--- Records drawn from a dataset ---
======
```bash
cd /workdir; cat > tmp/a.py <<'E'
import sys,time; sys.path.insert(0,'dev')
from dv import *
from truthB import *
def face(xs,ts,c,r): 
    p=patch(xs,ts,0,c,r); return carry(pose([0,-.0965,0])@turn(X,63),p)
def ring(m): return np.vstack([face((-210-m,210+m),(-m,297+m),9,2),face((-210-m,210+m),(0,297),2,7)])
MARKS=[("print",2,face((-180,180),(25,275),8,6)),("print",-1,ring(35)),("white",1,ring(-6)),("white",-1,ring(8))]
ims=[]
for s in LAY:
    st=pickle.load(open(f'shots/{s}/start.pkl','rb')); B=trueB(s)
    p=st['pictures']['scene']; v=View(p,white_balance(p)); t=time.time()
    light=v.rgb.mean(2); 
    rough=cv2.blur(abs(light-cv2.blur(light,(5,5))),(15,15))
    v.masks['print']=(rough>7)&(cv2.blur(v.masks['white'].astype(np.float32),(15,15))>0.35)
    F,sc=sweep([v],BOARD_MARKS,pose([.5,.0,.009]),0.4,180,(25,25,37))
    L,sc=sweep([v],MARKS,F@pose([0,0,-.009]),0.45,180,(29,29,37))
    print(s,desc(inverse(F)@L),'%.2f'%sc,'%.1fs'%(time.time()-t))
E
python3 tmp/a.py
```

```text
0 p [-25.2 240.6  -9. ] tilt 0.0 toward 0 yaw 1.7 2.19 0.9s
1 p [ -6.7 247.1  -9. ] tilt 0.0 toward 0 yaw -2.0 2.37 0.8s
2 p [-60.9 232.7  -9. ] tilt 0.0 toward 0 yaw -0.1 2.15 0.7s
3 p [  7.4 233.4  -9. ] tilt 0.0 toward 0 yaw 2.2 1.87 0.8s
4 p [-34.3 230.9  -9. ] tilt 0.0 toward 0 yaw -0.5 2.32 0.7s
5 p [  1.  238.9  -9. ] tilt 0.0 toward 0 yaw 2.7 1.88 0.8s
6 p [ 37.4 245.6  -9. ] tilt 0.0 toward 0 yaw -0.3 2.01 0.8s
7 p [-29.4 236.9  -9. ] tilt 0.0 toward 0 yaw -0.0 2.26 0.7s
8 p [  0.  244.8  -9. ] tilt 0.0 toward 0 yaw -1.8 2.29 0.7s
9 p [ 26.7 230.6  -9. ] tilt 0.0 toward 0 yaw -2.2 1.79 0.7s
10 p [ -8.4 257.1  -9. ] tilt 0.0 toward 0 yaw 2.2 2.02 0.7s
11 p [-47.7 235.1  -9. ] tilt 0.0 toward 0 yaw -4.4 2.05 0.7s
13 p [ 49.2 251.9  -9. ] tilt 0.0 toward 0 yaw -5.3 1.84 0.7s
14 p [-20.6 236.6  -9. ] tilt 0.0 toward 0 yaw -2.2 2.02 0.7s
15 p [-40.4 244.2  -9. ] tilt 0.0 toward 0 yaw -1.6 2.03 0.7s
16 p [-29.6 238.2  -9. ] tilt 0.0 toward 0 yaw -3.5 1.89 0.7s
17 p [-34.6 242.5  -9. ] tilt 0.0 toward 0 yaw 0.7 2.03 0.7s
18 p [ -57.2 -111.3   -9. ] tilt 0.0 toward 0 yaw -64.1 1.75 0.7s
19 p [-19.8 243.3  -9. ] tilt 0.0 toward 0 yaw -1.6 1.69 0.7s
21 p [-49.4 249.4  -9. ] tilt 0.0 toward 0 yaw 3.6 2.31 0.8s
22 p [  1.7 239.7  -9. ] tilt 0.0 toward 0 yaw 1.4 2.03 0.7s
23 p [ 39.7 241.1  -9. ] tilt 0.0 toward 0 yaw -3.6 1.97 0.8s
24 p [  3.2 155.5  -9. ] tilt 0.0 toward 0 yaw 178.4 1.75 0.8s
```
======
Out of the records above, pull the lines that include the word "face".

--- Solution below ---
def face(xs,ts,c,r): 
def ring(m): return np.vstack([face((-210-m,210+m),(-m,297+m),9,2),face((-210-m,210+m),(0,297),2,7)])
MARKS=[("print",2,face((-180,180),(25,275),8,6)),("print",-1,ring(35)),("white",1,ring(-6)),("white",-1,ring(8))]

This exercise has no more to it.